Mingus blushed, hoping that Dizzy would smile at him in the dark.

Christian, he said. Be quiet.

Why, said Christian. Why do you call me that?

Because you’re failing.

Dizzy sniffed the air and stopped short and the three of them nearly tumbled into her living room.

There’s someone here, she said.

Mingus felt the prickle of goose bumps along his arms. Fearful.

Theseus? he said.

No, she said. It’s the smell of sick.

The overhead light was flicked on and a stout, balding man in vomit-streaked clothes stood before them, a gun in his right hand. He touched his own forehead with the barrel as if scratching an itch.

Fuck me, he said. You call yourself a Breather. A little kid could walk in here and smell puke.

You, said Dizzy. I know you.

Christian was slumping to the floor and Mingus moaned, holding him close. And as he always had, he felt safer with Christian beside him. Even like this.

No, said the man. You don’t know me.

You’re a policeman, she said.

Not tonight, sister. The man waved his gun and nearly fell over. I’m no cop.

Who are you? said Mingus. He had found his voice, it seemed.

I’m Elvis, said the man. I’m king of the fucking Freds. I’m Jimmy Sky.

Dizzy’s face was white, her lips flatline. Our friend is hurt, she said. What do you want?

The man guffawed. I want him, of course.

What do you want with him? said Mingus.

That depends. His name is Chrome, yes? The Mariner.

Mingus hesitated. Yes, he said.

And the man who called himself king of the Freds stepped forward, he swaggered close with his gun held crooked. He swung his arm around, breathing crazily. He faltered, mumbled an obscenity or two and glanced upward as if looking for the sun. Then poked the end of the gunbarrel at Christian’s mouth.

Chrome, he said.

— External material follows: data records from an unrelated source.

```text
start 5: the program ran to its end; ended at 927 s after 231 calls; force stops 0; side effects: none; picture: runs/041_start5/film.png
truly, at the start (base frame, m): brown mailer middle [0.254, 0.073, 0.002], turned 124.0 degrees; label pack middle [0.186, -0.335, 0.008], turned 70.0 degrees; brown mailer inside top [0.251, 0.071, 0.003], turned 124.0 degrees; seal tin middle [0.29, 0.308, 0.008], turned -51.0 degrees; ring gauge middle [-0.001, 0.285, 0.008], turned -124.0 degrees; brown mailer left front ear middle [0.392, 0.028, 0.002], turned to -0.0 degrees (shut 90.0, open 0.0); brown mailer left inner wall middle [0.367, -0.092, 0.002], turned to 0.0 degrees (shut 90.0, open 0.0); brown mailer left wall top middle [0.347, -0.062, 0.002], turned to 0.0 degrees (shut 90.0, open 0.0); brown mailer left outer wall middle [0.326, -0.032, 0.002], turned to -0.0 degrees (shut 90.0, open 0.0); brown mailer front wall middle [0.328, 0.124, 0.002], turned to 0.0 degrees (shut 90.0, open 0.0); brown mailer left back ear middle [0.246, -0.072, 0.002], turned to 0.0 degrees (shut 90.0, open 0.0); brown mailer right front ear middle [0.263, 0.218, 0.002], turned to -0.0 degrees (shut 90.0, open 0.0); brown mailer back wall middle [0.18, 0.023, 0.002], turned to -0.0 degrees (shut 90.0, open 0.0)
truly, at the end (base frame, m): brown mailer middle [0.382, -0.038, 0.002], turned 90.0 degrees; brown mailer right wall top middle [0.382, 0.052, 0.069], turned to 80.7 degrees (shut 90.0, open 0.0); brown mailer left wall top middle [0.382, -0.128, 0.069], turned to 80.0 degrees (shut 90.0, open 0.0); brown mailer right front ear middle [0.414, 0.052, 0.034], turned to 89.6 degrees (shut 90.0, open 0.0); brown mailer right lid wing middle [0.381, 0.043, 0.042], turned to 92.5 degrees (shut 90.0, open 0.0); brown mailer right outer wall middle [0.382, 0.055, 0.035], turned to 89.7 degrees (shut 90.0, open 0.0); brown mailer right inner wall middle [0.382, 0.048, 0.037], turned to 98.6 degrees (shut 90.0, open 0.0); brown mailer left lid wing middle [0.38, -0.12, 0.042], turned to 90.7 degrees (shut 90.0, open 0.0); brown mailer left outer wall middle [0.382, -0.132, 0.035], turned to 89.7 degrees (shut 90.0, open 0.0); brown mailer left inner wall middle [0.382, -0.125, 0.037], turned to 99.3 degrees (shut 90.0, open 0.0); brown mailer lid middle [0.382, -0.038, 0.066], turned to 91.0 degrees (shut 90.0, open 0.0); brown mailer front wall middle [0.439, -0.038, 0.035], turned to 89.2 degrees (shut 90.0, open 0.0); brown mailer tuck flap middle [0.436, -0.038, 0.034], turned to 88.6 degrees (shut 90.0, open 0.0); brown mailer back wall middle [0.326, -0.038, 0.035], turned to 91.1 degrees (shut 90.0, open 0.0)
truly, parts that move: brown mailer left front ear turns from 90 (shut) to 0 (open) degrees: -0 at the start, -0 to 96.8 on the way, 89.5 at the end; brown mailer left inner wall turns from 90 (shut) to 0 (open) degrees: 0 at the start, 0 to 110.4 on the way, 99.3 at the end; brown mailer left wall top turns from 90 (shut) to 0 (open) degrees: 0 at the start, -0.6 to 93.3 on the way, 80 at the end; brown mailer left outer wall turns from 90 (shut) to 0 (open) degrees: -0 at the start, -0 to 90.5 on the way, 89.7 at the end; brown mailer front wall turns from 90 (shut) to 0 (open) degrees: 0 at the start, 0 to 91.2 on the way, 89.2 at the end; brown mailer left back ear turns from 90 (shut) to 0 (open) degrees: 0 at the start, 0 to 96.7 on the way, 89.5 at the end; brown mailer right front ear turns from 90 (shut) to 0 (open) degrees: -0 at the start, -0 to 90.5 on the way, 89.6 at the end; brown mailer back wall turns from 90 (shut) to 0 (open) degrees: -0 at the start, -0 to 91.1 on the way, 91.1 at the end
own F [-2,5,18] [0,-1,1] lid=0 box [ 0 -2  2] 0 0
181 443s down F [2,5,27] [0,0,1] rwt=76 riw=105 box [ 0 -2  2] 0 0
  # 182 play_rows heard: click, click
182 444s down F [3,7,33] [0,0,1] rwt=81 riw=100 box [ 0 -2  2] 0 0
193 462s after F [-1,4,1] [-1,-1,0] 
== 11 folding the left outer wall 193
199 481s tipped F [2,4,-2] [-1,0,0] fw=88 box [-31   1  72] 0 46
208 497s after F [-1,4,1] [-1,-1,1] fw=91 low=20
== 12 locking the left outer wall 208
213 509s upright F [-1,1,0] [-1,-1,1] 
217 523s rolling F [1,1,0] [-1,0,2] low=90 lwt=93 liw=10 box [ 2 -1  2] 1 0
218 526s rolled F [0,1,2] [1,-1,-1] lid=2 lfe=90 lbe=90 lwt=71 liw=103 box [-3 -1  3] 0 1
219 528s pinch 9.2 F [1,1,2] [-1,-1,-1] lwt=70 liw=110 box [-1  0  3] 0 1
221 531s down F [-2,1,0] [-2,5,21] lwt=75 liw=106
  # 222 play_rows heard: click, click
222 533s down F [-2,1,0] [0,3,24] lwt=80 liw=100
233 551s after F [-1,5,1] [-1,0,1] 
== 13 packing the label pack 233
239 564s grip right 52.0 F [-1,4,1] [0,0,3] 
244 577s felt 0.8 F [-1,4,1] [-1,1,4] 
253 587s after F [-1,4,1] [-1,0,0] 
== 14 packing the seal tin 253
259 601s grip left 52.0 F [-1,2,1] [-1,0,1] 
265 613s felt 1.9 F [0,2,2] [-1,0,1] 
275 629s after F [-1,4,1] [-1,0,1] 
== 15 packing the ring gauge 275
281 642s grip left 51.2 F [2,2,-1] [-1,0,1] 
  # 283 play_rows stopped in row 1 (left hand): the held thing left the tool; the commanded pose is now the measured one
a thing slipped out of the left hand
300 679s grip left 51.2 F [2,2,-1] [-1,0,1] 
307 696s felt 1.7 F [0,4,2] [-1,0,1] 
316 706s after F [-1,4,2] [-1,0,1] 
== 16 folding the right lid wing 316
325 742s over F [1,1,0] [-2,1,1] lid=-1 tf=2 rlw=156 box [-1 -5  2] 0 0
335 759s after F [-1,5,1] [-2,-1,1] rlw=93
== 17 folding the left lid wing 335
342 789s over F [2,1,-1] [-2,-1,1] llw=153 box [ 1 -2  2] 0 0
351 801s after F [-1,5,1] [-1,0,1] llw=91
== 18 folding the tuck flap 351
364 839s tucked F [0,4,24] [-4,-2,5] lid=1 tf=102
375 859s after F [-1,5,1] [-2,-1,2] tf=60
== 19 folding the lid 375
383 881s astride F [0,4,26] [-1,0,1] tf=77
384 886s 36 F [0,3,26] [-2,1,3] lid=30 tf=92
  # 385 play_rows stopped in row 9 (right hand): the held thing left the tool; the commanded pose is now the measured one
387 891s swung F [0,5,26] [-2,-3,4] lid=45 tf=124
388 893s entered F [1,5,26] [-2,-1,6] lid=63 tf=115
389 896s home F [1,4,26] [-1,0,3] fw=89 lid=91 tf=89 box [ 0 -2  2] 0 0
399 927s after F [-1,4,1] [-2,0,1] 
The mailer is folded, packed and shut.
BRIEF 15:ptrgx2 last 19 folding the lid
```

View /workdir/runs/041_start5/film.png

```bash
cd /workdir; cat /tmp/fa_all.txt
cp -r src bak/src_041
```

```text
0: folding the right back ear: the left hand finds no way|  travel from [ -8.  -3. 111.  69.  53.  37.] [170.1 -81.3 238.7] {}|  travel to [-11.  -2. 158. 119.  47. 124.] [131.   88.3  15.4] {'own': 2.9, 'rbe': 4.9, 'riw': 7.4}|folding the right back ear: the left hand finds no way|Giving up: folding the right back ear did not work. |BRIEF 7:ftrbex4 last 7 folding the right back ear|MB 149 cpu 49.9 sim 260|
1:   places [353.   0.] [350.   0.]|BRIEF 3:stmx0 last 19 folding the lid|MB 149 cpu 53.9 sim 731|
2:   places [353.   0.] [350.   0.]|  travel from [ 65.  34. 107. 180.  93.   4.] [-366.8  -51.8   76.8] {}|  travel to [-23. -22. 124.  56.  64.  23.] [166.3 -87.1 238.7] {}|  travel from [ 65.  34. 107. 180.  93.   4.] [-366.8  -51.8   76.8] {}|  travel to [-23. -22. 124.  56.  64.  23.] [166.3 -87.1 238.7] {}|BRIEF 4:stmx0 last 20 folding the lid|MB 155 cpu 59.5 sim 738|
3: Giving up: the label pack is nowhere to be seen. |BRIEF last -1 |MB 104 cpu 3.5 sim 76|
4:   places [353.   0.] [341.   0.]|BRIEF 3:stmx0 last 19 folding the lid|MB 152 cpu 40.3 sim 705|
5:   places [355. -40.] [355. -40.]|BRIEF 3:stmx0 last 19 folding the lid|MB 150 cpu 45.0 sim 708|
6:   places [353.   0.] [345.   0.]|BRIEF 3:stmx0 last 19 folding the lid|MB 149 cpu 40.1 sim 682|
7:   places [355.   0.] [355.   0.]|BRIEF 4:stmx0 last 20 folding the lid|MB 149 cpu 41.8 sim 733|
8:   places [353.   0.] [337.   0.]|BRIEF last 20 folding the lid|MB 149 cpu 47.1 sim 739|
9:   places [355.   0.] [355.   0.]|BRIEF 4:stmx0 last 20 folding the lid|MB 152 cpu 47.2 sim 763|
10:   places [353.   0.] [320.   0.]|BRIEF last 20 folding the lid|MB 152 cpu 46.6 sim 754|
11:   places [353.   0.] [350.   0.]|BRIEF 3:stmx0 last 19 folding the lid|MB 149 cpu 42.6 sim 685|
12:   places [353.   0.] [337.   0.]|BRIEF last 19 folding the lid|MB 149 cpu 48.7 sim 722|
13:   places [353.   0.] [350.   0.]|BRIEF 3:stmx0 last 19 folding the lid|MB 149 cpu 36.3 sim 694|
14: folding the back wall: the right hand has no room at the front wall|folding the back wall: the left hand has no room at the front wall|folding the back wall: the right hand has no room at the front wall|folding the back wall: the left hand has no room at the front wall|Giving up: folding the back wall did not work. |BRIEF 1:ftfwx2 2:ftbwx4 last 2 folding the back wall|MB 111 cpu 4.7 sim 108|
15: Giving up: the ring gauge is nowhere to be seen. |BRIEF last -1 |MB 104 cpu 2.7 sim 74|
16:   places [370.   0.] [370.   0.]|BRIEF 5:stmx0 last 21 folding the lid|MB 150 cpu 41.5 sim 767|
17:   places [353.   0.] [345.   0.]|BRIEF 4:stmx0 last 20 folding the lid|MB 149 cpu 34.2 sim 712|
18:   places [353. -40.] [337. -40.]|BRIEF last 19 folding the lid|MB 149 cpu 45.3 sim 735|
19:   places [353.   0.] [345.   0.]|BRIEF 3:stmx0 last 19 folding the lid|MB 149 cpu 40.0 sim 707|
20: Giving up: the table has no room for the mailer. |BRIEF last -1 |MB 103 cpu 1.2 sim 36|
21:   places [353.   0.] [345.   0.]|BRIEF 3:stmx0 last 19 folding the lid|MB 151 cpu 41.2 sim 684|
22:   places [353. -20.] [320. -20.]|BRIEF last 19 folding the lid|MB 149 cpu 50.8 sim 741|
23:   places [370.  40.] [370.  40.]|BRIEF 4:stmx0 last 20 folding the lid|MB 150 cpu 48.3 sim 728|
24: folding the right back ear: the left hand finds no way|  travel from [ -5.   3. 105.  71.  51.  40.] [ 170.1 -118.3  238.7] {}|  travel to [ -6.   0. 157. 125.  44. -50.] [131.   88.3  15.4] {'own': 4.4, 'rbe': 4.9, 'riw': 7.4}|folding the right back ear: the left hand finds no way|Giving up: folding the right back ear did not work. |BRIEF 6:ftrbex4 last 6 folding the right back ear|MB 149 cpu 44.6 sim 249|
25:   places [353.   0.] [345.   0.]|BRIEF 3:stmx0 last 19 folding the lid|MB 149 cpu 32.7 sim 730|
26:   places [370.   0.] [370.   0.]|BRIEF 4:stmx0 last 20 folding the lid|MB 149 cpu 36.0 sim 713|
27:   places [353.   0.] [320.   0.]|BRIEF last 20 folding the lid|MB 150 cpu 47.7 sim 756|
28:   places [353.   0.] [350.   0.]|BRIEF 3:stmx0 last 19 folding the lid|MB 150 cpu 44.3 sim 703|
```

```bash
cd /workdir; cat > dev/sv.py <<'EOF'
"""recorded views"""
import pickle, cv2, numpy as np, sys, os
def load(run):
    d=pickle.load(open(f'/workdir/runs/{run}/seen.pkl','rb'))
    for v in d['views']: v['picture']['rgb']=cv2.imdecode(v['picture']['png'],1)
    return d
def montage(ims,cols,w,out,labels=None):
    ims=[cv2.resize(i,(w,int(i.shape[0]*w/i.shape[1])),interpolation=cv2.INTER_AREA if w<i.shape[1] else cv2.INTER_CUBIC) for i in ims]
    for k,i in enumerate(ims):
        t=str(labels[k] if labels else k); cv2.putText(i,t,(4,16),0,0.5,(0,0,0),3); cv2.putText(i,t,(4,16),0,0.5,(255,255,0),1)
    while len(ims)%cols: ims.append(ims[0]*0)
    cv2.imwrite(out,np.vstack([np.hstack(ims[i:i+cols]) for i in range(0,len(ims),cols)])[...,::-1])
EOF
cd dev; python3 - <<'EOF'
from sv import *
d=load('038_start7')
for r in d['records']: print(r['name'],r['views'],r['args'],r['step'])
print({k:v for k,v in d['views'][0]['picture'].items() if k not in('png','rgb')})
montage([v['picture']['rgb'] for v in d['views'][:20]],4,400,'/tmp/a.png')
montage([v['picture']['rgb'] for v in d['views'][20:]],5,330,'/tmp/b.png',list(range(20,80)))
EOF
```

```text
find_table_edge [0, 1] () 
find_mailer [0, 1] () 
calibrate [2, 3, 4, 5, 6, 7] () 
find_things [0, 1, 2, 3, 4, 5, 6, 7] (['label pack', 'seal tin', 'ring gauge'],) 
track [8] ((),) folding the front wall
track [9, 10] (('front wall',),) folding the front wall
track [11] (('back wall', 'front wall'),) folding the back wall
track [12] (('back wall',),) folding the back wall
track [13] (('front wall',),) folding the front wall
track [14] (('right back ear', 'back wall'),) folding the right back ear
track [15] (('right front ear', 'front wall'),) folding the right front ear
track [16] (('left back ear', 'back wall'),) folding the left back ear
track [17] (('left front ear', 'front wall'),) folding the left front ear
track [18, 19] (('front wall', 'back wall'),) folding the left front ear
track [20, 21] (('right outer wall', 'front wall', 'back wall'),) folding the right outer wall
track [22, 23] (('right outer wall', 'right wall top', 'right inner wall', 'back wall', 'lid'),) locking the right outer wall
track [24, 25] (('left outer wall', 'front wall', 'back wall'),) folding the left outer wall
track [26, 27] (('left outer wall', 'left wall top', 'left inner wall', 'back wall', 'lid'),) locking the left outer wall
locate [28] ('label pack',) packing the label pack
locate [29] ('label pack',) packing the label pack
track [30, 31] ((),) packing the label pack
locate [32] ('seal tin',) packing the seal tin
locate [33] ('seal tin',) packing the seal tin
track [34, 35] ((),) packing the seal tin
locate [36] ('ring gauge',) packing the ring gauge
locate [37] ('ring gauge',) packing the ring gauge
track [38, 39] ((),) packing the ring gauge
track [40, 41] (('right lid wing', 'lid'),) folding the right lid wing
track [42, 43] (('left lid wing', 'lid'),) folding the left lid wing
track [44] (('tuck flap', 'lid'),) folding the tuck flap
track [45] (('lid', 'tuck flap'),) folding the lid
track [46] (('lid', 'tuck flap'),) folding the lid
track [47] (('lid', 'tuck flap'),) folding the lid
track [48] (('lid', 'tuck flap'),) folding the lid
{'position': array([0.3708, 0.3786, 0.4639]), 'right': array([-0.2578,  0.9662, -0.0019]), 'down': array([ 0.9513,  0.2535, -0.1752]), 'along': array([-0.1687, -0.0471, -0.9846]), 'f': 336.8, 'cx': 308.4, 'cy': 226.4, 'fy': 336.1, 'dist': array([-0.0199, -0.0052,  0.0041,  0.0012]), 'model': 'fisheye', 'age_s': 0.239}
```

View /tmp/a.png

You have made the game real.

Mingus watched the man’s chubby index finger tighten around the trigger, he watched the tiny creases in the skin of Jimmy Sky’s finger turn white and he could already feel the hot spray of Christian’s blood but there was a pause, a heaviness in the air. And Jimmy leaned close enough.

Don’t you find it curious? he said. That I don’t want your tongue.

Christian straightened, his cheeks deathly. Mingus knew that he wanted to be proud but he couldn’t stand alone. There was no strength left in him. Dizzy said softly, wait. And the man never heard her, he never did. But he was staring at Christian with the sudden horror of recognition in his eyes.

I know you, he said. You work at the Video Hound. I rented Star Trek from you, just a few weeks ago. The Undiscovered Country. Last month. Last fucking month. Jimmy lowered the gun. Oh, he said. This is…unexpected. This is fucking strange. And look at you, he said. Look at you. Someone has already killed you.